The Navy awarded Lockheed Martin a $14.1 million contract modification for the development of the F-35 Automatic Ground Collision Avoidance System (AGCAS). The AGCAS is an on-board system that prevents controlled flight into terrain. The system utilizes various sensors that monitor how the aircraft is performing and whether the pilot is still in control of the aircraft. If a pilot loses consciousness, AGCAS kicks in. It uses GPS, terrain data and spatial awareness to recognize when the jet is heading toward the ground or a mountain, and if it gets to the specifically calibrated point at which it is likely too late for a pilot to react to that fact, the system intervenes and pulls the jet up on its own before returning control to the pilot. Work will take place in Fort Worth, Texas and is scheduled to be finished by March next year.
Middle East & Africa
The US Air Force awarded Collins Aerospace a $47.6 million contract modification that provides Foreign Military Sales (FMS) partner nations Jordan, Qatar and Bahrain an ordering vehicle for the DB-110 Tactical Reconnaissance Pod program. Collins Aerospace designs, produces, and supports communication and aviation systems worldwide. The company offers a certified pod for F-16 and other fast-jet applications.
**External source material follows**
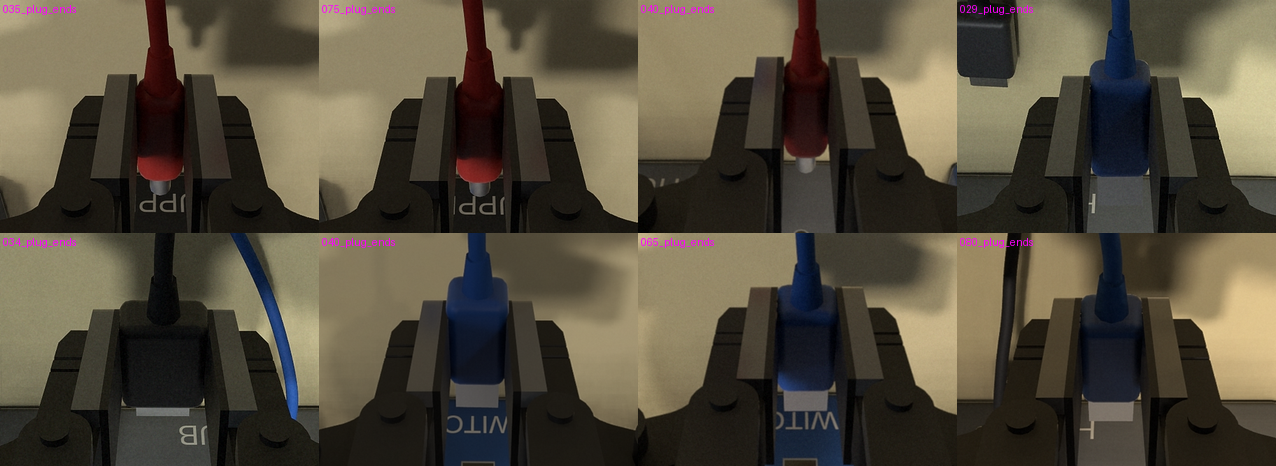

With an integrated DB-110 sensor, this pod offers advantages over competing systems by relying on dual-environmental conditioning systems, to provide robust ground cooling and operations over a wide range of altitudes. The modification includes the following procurement of DB-110 reconnaissance pods, program infrastructure, airborne data link terminals, surface terminal equipment, mobile ground stations, fixed ground stations, transportable ground stations, and data and travel in support of orders. Work will take place in Westford, Massachusetts and has an expected completion date of November 14, 2023.
Israeli company Elbit Systems’ new Terrain Following/Terrain Avoidance (TF/TA) system is operational following extensive flight testing and verification by Special Operations pilots aboard C-130 aircraft. The system is part of the C-130 avionics upgrade program. It enables military transport aircraft to safely conduct low altitude flights in Instrument Meteorological Conditions (IMC), significantly extending their operational envelop. The C-130 is a four-engine turboprop military transport aircraft that is capable of using unprepared runways for takeoffs and landings. The C-130 Hercules is the longest continuously produced military aircraft at over 60 years, with the updated C-130J Super Hercules currently being produced. The TF/TA system combines high-resolution ground mapping data from an onboard Terrain-Following Radar that is complemented by a Digital Terrain Elevation Database, offering high maneuverability.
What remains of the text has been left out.